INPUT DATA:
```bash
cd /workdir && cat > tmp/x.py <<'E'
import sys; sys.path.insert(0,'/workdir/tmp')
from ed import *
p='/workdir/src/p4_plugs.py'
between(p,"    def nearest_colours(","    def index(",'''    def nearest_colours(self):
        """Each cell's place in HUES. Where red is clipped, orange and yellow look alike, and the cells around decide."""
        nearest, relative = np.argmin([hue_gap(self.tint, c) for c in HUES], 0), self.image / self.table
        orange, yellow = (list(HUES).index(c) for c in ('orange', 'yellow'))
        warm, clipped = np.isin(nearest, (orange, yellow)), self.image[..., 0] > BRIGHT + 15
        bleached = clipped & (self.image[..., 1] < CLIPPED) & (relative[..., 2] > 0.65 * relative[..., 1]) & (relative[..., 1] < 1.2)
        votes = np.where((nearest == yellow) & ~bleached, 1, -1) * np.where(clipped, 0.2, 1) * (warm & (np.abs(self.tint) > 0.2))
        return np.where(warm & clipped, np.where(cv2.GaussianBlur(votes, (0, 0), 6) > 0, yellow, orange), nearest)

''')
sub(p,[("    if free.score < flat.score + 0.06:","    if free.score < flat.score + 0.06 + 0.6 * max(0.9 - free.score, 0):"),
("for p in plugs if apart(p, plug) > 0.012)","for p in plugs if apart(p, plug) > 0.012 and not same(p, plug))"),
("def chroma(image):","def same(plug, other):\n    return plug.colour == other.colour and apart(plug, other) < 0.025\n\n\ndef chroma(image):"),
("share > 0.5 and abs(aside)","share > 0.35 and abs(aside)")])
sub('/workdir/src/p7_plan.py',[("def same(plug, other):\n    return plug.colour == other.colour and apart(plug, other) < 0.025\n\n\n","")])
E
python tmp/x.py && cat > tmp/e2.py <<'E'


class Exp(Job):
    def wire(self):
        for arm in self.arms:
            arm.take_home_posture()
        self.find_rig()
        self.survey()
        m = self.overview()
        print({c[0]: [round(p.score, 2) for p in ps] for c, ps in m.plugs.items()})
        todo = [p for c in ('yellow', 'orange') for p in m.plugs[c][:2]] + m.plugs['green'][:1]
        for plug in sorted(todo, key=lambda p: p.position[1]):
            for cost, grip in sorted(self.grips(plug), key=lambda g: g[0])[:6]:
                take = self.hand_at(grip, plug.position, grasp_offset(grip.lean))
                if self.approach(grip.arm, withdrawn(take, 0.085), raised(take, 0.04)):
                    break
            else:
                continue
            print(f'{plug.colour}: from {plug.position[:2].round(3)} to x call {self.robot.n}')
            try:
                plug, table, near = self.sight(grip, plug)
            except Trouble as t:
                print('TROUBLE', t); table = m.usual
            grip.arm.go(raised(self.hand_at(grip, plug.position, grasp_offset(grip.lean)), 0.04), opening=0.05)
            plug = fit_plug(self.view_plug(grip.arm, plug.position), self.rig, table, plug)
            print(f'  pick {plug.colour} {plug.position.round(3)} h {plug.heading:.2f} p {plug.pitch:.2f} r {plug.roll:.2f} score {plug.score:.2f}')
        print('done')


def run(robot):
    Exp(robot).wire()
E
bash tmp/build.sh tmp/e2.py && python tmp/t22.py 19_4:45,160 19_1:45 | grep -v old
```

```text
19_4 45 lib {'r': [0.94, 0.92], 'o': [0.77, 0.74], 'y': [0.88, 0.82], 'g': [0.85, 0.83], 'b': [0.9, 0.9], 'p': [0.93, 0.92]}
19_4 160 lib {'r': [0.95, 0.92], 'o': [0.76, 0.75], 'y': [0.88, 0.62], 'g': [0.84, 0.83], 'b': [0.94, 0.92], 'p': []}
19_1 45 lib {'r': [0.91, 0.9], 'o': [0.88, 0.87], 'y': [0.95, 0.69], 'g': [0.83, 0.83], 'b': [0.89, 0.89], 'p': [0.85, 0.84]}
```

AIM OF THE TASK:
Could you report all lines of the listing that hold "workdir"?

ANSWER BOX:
cd /workdir && cat > tmp/x.py <<'E'
import sys; sys.path.insert(0,'/workdir/tmp')
p='/workdir/src/p4_plugs.py'
sub('/workdir/src/p7_plan.py',[("def same(plug, other):\n    return plug.colour == other.colour and apart(plug, other) < 0.025\n\n\n","")])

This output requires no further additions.